Lois Meleri-Jones as Hershkowitz & Grace Andrews as Bella Cohen (Rags, Guildhall School, July 2013). Photograph: Clive BardaStrouse later stated, “The evolving music of those times particularly suited my ambitions as a composer. In the early 1900s music was bubbling in the streets, in brothels, in bar-rooms and at bar mitzvahs. Irish clog-dancing met black rhythms and suddenly tap dancing was there.” It clearly inspired Strouse, who wrote his richest and most tuneful score. The haunting ‘Blame it on the summer night’, Rebecca’s ballad when she finds herself falling in love with labour organiser Saul (quietly persuasive Maximilien Seweryn), deserves to be much better known, as do ‘Children of the wind’, ‘Easy for you’, and ‘We may never meet again’. The foot-tapping numbers include ‘Yankee boy’, ‘Cherry Street Café’ and the title song. The enchanting duet for a widow and the widower she hopes to win, ‘Three sunny rooms’, is beautifully delivered by Melanie Heslop and Christopher Currie, who make it a showstopper. Other highlights are two magnificent dance numbers exuberantly choreographed by Bill Deamer. They should go on longer!
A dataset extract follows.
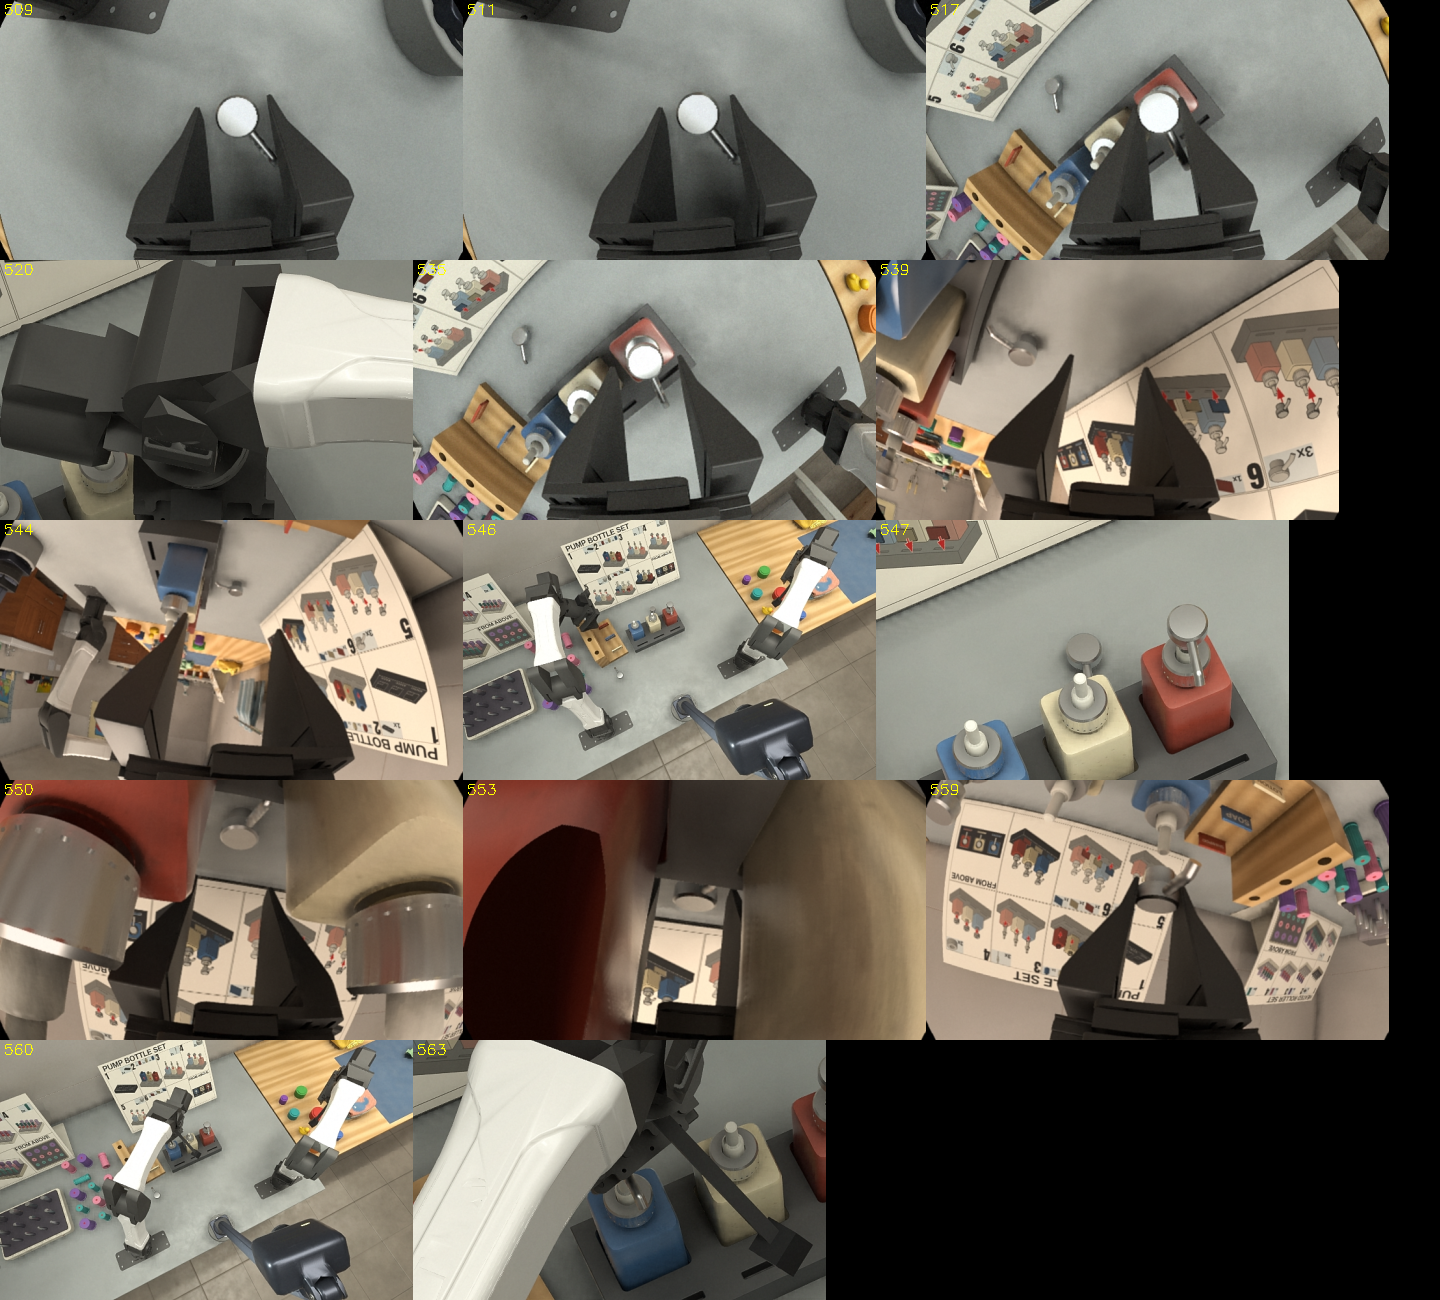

The first takes place after Saul, instilling upon Rebecca the importance of education, takes her to see a Jewish version of Hamlet, staged by Connor as a comic highlight. When told that Hamlet has an Oedipus complex, the riposte is “Oedipus Schmoedipus, what does it matter as long as he loves his mother?”. The show’s other main characters include Rebecca’s husband Nathan, an ambitious strike breaker (convincingly wily James Mack) her close friend Bella (sweetly sympathetic Grace Andrews), and Ben, the young man in love with Bella and finding success as a vendor of gramophones (ardent Ryan Van Champion). Rebecca herself earns money to survive with her son by working in a sweatshop, the scene of a later tragedy. (The programme-book includes a photograph of the one destroyed by fire in Bangladesh at the end of April, indicating that some things never change.) David, Rebecca’s son, seems to have presented a casting problem, for he is played by a remarkably tall young man, which is jarring, particularly when he and his father duet ‘Yankee boy’ and David is taller.

The imaginative set design is by Susannah Henry, who has the locations seamlessly changing from ship’s-hold to streets, apartments, sweatshops, cafes and a theatre, all against a backdrop of skyscrapers blackly outlined against a red sky. The orchestra is splendid, lyrically sweet for the ballads and attacking the rhythm-numbers with style. Richard Howell’s lighting is central to creating mood. Rags is a powerful, moving and constantly engaging show with a gorgeous score. Guildhall School of Music and the creative team are to be congratulated for giving us the chance to experience its pleasures.